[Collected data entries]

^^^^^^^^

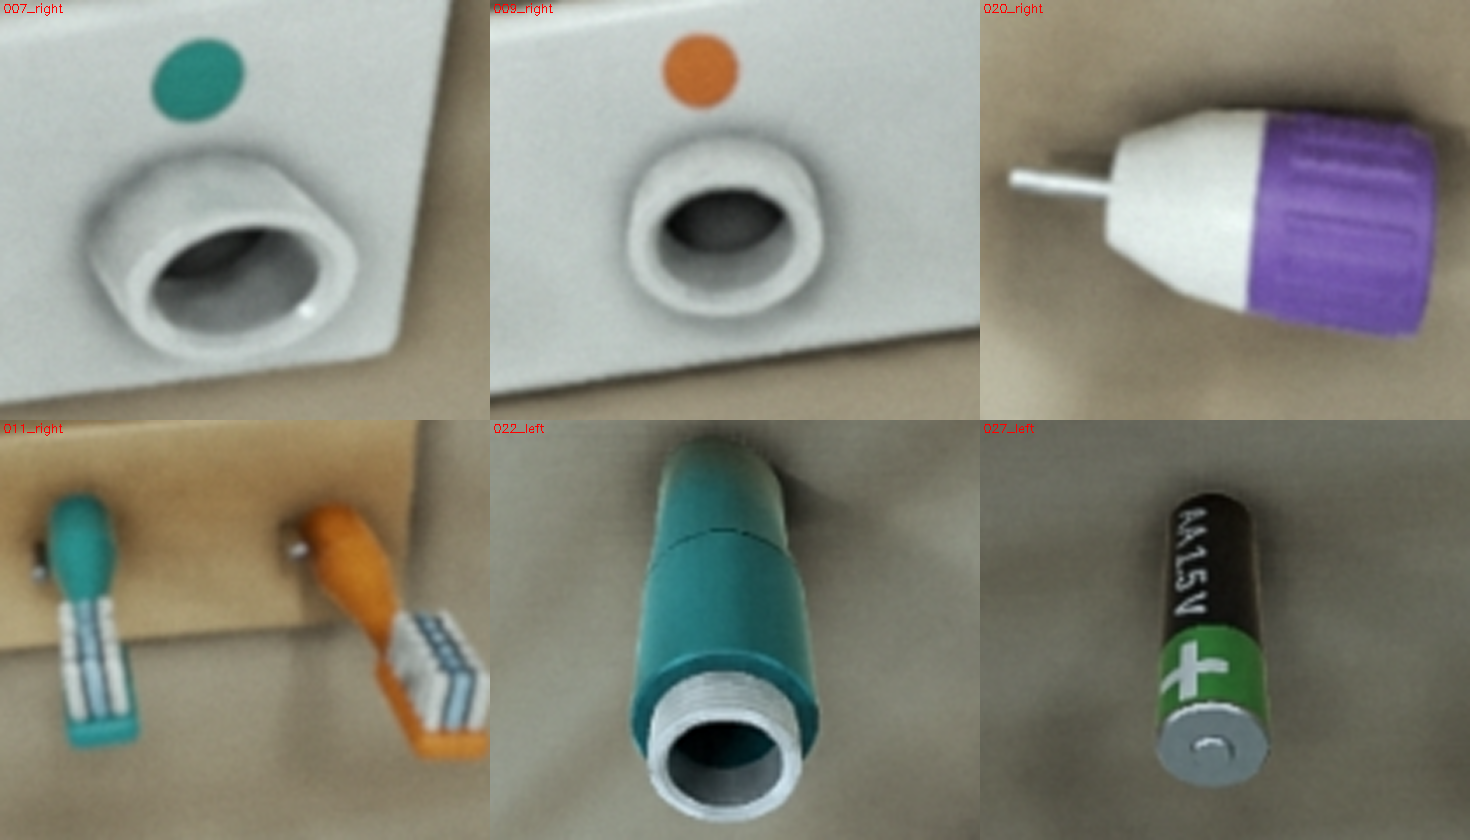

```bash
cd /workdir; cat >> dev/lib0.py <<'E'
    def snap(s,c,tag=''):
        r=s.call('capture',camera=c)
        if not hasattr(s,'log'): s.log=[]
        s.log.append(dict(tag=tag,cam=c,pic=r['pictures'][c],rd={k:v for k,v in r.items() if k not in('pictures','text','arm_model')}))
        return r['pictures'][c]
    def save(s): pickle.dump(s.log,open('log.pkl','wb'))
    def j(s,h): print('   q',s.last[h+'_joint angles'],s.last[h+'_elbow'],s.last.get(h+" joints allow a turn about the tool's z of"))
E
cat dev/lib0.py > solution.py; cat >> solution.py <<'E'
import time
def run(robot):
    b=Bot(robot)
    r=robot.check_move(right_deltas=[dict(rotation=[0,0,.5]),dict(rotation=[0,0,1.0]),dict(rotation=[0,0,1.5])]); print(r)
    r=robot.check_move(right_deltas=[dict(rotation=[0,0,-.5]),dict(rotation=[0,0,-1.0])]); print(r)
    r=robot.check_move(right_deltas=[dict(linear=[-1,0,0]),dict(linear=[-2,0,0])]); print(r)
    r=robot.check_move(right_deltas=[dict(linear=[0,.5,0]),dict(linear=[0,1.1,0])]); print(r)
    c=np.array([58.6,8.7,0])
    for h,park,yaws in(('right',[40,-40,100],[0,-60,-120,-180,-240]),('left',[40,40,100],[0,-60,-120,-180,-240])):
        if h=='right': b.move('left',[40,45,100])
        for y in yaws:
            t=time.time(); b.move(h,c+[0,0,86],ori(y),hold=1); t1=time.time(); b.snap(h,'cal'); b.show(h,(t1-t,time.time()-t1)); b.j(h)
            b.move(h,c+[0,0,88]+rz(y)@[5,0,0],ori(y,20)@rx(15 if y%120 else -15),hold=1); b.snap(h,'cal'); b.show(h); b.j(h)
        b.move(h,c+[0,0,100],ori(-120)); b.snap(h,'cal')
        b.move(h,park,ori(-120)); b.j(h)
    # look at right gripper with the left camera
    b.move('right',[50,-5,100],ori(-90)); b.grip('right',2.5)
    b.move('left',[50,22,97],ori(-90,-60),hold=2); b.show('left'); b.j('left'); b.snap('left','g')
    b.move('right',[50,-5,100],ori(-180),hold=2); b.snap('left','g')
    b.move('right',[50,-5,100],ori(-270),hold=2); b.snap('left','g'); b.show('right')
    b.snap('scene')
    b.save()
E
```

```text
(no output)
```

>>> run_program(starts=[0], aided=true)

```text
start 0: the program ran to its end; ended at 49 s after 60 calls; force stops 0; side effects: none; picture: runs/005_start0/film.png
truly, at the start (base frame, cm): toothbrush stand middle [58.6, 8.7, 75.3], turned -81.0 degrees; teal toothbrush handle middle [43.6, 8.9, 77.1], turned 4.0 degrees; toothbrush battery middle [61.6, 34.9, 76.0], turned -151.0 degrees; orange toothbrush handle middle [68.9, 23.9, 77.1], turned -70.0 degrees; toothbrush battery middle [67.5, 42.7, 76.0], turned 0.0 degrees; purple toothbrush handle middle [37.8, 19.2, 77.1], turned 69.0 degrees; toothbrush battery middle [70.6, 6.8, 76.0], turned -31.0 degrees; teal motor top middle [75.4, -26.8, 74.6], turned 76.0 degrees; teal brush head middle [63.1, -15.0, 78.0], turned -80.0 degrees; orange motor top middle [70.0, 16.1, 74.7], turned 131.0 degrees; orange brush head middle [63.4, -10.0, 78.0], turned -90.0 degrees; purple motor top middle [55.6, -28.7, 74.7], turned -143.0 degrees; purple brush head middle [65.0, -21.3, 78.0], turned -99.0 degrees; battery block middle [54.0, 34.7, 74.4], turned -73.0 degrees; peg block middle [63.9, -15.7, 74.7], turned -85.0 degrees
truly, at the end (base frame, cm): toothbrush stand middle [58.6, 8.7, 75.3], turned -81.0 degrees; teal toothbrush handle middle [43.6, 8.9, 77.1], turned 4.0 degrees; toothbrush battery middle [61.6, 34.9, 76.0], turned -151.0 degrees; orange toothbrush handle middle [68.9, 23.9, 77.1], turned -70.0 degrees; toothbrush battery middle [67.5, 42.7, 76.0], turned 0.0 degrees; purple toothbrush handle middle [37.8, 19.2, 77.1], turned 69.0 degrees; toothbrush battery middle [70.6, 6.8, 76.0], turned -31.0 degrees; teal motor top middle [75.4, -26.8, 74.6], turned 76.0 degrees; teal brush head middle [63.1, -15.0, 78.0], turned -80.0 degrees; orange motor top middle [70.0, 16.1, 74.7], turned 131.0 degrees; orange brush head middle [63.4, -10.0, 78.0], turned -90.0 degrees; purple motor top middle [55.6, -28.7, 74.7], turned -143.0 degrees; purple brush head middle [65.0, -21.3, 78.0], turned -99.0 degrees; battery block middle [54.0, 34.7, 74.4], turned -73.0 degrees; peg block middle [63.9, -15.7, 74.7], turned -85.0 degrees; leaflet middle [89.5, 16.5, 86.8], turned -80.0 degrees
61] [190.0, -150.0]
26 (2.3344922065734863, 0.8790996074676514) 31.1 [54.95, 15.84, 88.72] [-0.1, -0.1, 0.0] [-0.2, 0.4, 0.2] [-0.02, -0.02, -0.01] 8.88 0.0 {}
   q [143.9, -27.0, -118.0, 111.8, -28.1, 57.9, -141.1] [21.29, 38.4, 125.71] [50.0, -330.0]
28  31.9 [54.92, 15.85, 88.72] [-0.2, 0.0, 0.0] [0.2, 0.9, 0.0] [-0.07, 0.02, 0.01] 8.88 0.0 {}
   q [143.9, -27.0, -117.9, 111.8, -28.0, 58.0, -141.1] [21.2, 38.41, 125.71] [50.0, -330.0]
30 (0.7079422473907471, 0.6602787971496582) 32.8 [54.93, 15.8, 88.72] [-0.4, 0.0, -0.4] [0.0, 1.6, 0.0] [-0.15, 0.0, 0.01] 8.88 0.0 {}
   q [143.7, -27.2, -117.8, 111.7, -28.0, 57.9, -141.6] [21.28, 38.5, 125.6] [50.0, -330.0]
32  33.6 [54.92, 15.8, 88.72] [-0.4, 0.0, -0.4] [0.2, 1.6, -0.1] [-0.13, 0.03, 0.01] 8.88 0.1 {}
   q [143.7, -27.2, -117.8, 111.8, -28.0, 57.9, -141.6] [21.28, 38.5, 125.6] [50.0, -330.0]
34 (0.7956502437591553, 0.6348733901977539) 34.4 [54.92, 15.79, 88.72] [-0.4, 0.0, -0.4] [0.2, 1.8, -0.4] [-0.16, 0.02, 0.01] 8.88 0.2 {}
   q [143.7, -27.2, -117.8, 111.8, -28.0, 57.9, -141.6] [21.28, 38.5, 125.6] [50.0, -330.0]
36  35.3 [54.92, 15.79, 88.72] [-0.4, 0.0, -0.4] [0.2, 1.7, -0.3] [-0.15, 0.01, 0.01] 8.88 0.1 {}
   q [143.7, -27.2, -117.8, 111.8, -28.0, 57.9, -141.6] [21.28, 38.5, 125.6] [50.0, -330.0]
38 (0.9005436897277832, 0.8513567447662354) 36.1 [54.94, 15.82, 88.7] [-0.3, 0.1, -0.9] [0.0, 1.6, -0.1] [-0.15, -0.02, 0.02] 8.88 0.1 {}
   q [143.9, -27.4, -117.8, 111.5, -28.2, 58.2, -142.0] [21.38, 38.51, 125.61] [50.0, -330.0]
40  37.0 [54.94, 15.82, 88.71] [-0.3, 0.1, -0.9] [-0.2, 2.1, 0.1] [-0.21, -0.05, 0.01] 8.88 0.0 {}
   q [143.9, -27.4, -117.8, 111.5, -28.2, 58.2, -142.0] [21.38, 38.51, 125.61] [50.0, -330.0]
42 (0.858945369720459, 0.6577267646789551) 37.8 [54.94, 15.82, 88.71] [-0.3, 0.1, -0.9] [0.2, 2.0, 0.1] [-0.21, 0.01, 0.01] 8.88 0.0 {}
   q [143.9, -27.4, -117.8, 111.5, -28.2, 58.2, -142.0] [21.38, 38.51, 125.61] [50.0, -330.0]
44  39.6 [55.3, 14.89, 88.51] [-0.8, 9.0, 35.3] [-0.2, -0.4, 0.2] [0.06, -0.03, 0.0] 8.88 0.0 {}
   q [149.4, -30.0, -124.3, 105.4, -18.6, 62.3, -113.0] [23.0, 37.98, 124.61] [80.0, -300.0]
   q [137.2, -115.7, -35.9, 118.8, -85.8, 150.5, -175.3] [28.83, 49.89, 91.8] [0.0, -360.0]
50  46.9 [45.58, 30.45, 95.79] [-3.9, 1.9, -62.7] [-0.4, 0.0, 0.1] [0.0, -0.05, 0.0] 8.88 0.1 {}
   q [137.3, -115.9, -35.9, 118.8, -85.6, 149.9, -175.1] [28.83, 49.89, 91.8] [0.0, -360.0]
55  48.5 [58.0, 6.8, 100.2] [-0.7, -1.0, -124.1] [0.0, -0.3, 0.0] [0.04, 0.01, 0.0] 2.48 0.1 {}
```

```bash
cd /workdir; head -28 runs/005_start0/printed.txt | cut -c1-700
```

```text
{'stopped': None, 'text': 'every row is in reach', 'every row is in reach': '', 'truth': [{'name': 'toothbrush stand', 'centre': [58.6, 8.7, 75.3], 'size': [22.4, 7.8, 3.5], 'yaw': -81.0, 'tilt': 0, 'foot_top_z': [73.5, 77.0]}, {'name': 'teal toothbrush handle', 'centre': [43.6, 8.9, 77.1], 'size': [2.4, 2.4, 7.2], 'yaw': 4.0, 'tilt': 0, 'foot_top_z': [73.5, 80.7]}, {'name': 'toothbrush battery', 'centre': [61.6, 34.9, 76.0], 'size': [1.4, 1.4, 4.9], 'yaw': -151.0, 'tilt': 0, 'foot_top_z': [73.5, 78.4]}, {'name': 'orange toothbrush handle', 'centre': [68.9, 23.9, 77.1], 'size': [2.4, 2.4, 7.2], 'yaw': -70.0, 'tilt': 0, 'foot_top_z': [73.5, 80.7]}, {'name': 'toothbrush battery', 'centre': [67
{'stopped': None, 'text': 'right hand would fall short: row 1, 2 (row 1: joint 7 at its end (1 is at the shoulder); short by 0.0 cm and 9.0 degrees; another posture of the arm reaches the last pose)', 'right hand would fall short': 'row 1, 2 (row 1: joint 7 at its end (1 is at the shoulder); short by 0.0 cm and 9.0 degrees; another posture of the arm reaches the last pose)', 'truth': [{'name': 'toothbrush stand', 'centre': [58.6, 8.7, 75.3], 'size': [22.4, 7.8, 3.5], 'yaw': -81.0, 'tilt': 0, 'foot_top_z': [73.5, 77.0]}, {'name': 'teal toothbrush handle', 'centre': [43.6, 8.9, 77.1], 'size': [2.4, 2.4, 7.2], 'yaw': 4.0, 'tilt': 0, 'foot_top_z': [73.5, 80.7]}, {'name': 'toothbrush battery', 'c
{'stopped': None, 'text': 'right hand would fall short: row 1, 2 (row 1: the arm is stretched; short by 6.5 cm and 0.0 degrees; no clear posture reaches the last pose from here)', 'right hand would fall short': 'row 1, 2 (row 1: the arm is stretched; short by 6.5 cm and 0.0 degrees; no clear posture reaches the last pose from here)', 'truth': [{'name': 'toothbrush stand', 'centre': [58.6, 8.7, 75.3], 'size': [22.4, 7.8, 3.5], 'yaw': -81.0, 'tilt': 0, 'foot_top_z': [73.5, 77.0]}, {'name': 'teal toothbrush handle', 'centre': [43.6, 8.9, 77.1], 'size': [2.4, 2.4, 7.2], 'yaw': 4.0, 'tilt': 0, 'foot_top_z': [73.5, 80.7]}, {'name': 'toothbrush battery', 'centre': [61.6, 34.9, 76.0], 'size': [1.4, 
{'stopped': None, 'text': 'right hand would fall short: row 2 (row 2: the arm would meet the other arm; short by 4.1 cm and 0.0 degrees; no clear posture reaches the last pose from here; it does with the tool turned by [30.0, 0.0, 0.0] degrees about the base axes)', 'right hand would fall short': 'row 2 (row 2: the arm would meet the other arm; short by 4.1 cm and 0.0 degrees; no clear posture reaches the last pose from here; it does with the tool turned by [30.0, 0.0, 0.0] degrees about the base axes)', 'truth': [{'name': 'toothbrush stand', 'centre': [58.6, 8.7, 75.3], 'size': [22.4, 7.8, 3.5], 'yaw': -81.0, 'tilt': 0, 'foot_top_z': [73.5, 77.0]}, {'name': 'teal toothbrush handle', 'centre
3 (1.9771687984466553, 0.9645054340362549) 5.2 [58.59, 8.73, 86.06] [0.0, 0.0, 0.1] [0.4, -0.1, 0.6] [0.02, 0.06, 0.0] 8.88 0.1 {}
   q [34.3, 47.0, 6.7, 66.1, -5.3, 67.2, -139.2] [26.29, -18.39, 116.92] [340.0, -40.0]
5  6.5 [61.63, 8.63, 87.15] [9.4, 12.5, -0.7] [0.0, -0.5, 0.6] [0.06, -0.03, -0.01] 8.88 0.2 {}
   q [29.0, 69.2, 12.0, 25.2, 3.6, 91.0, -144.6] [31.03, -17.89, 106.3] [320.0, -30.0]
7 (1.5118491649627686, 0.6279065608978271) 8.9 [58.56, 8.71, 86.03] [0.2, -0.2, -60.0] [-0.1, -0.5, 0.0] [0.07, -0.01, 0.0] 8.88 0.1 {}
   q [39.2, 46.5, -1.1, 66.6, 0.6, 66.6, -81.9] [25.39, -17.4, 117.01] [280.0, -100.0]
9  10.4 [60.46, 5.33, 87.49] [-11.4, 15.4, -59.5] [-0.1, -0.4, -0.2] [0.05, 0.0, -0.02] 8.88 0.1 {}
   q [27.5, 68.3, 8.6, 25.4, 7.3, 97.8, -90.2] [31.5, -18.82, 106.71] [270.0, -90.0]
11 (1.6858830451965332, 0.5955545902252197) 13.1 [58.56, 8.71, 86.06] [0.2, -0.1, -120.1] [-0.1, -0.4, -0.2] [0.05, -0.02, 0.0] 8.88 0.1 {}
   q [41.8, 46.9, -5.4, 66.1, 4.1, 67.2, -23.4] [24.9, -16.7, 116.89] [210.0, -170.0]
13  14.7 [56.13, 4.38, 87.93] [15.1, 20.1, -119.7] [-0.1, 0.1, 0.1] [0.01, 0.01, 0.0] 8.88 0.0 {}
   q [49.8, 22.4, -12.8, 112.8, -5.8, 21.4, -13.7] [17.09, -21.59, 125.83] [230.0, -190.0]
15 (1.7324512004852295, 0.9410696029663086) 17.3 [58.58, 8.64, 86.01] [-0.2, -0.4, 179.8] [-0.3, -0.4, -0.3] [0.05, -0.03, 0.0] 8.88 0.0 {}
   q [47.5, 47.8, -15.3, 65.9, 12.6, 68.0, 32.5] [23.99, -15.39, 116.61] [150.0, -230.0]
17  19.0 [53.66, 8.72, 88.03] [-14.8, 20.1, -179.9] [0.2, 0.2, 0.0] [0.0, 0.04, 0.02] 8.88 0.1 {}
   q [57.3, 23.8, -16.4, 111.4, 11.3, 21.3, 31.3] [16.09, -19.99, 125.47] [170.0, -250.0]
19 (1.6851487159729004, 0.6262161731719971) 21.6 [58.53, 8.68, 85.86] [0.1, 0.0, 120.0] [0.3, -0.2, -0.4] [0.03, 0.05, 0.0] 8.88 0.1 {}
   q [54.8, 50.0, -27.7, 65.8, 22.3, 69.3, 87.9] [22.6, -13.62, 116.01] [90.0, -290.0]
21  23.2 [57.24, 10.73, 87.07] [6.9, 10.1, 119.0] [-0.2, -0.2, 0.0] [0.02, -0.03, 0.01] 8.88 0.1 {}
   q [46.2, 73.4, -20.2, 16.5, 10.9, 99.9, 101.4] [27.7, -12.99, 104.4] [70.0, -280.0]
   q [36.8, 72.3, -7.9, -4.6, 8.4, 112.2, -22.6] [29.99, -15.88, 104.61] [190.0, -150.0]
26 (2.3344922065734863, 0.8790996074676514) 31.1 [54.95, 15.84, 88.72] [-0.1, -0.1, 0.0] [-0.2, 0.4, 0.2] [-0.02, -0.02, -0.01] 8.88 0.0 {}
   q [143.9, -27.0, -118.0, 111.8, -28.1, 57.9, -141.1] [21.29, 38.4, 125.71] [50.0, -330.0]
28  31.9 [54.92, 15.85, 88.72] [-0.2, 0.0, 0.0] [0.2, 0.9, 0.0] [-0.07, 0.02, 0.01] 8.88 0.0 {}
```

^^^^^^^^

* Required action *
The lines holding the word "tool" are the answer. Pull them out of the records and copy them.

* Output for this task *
    def j(s,h): print('   q',s.last[h+'_joint angles'],s.last[h+'_elbow'],s.last.get(h+" joints allow a turn about the tool's z of"))
{'stopped': None, 'text': 'right hand would fall short: row 2 (row 2: the arm would meet the other arm; short by 4.1 cm and 0.0 degrees; no clear posture reaches the last pose from here; it does with the tool turned by [30.0, 0.0, 0.0] degrees about the base axes)', 'right hand would fall short': 'row 2 (row 2: the arm would meet the other arm; short by 4.1 cm and 0.0 degrees; no clear posture reaches the last pose from here; it does with the tool turned by [30.0, 0.0, 0.0] degrees about the base axes)', 'truth': [{'name': 'toothbrush stand', 'centre': [58.6, 8.7, 75.3], 'size': [22.4, 7.8, 3.5], 'yaw': -81.0, 'tilt': 0, 'foot_top_z': [73.5, 77.0]}, {'name': 'teal toothbrush handle', 'centre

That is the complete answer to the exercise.